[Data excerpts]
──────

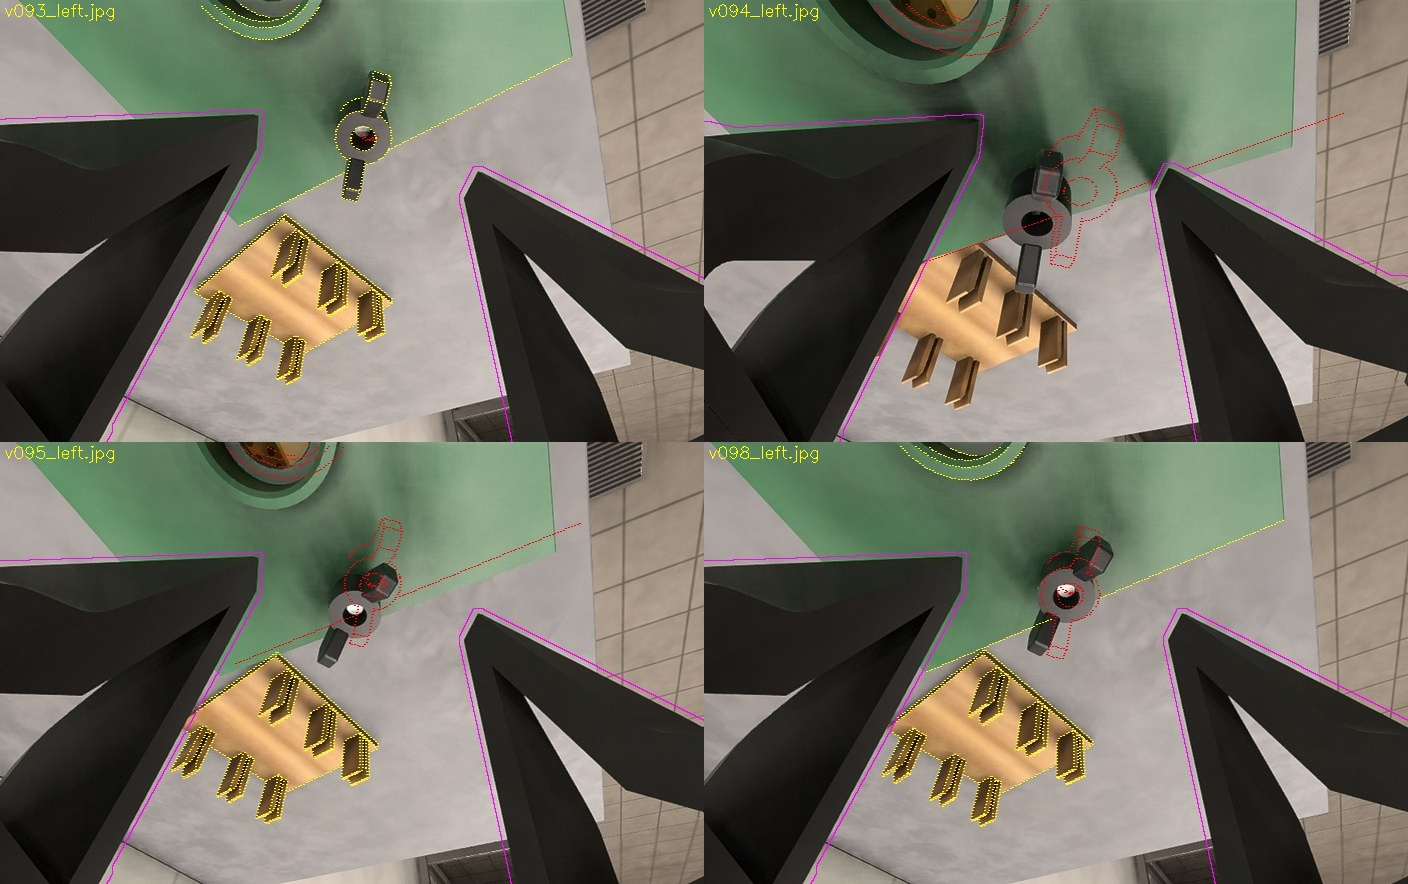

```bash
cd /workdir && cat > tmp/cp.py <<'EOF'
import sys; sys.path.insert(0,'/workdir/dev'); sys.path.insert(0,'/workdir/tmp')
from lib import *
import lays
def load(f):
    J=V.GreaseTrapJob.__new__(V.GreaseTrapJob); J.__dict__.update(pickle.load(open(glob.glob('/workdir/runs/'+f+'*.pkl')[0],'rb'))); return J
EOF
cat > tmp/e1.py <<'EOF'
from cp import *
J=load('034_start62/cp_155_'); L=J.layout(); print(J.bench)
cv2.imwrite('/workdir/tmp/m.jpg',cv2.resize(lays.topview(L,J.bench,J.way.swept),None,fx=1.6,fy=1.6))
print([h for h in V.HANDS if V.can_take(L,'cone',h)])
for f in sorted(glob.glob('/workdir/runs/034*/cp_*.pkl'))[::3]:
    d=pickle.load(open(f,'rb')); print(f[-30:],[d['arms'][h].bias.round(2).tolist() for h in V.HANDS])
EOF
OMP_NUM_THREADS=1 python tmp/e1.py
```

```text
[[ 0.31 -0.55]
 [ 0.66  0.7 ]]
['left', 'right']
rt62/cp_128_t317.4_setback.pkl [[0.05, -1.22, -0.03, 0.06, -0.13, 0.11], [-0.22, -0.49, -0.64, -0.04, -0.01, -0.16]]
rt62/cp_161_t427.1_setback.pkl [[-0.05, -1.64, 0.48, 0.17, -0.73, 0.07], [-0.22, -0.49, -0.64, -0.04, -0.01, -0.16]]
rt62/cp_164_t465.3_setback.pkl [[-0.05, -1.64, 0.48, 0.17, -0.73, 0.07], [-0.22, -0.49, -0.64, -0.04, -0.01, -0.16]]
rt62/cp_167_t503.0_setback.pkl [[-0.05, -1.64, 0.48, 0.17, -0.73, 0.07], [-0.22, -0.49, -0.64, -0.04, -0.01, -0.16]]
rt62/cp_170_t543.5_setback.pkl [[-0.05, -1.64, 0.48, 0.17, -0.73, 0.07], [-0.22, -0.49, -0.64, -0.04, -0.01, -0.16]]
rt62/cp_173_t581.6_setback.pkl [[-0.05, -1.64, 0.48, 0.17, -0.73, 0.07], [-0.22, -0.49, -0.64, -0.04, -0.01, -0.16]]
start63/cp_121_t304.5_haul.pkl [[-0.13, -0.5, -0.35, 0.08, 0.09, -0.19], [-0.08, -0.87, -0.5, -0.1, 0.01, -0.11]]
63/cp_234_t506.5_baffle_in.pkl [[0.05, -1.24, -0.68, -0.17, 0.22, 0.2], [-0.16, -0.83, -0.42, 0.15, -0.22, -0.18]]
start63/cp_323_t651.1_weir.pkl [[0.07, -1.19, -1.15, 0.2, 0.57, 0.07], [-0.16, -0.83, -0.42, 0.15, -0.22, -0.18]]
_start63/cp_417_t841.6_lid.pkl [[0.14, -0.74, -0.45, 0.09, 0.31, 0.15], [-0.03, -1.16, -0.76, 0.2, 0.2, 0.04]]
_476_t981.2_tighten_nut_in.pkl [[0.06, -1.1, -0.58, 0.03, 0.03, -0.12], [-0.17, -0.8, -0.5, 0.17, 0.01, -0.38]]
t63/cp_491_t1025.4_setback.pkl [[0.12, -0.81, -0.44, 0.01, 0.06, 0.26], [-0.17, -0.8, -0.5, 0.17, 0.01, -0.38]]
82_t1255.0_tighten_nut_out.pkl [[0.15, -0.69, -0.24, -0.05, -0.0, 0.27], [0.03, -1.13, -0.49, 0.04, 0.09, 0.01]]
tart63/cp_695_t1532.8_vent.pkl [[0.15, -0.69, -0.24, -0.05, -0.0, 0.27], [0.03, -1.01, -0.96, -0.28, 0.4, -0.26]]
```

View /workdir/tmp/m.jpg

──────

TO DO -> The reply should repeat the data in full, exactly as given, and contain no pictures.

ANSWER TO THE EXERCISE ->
```bash
cd /workdir && cat > tmp/cp.py <<'EOF'
import sys; sys.path.insert(0,'/workdir/dev'); sys.path.insert(0,'/workdir/tmp')
from lib import *
import lays
def load(f):
    J=V.GreaseTrapJob.__new__(V.GreaseTrapJob); J.__dict__.update(pickle.load(open(glob.glob('/workdir/runs/'+f+'*.pkl')[0],'rb'))); return J
EOF
cat > tmp/e1.py <<'EOF'
from cp import *
J=load('034_start62/cp_155_'); L=J.layout(); print(J.bench)
cv2.imwrite('/workdir/tmp/m.jpg',cv2.resize(lays.topview(L,J.bench,J.way.swept),None,fx=1.6,fy=1.6))
print([h for h in V.HANDS if V.can_take(L,'cone',h)])
for f in sorted(glob.glob('/workdir/runs/034*/cp_*.pkl'))[::3]:
    d=pickle.load(open(f,'rb')); print(f[-30:],[d['arms'][h].bias.round(2).tolist() for h in V.HANDS])
EOF
OMP_NUM_THREADS=1 python tmp/e1.py
```

```text
[[ 0.31 -0.55]
 [ 0.66  0.7 ]]
['left', 'right']
rt62/cp_128_t317.4_setback.pkl [[0.05, -1.22, -0.03, 0.06, -0.13, 0.11], [-0.22, -0.49, -0.64, -0.04, -0.01, -0.16]]
rt62/cp_161_t427.1_setback.pkl [[-0.05, -1.64, 0.48, 0.17, -0.73, 0.07], [-0.22, -0.49, -0.64, -0.04, -0.01, -0.16]]
rt62/cp_164_t465.3_setback.pkl [[-0.05, -1.64, 0.48, 0.17, -0.73, 0.07], [-0.22, -0.49, -0.64, -0.04, -0.01, -0.16]]
rt62/cp_167_t503.0_setback.pkl [[-0.05, -1.64, 0.48, 0.17, -0.73, 0.07], [-0.22, -0.49, -0.64, -0.04, -0.01, -0.16]]
rt62/cp_170_t543.5_setback.pkl [[-0.05, -1.64, 0.48, 0.17, -0.73, 0.07], [-0.22, -0.49, -0.64, -0.04, -0.01, -0.16]]
rt62/cp_173_t581.6_setback.pkl [[-0.05, -1.64, 0.48, 0.17, -0.73, 0.07], [-0.22, -0.49, -0.64, -0.04, -0.01, -0.16]]
start63/cp_121_t304.5_haul.pkl [[-0.13, -0.5, -0.35, 0.08, 0.09, -0.19], [-0.08, -0.87, -0.5, -0.1, 0.01, -0.11]]
63/cp_234_t506.5_baffle_in.pkl [[0.05, -1.24, -0.68, -0.17, 0.22, 0.2], [-0.16, -0.83, -0.42, 0.15, -0.22, -0.18]]
start63/cp_323_t651.1_weir.pkl [[0.07, -1.19, -1.15, 0.2, 0.57, 0.07], [-0.16, -0.83, -0.42, 0.15, -0.22, -0.18]]
_start63/cp_417_t841.6_lid.pkl [[0.14, -0.74, -0.45, 0.09, 0.31, 0.15], [-0.03, -1.16, -0.76, 0.2, 0.2, 0.04]]
_476_t981.2_tighten_nut_in.pkl [[0.06, -1.1, -0.58, 0.03, 0.03, -0.12], [-0.17, -0.8, -0.5, 0.17, 0.01, -0.38]]
t63/cp_491_t1025.4_setback.pkl [[0.12, -0.81, -0.44, 0.01, 0.06, 0.26], [-0.17, -0.8, -0.5, 0.17, 0.01, -0.38]]
82_t1255.0_tighten_nut_out.pkl [[0.15, -0.69, -0.24, -0.05, -0.0, 0.27], [0.03, -1.13, -0.49, 0.04, 0.09, 0.01]]
tart63/cp_695_t1532.8_vent.pkl [[0.15, -0.69, -0.24, -0.05, -0.0, 0.27], [0.03, -1.01, -0.96, -0.28, 0.4, -0.26]]
```

View /workdir/tmp/m.jpg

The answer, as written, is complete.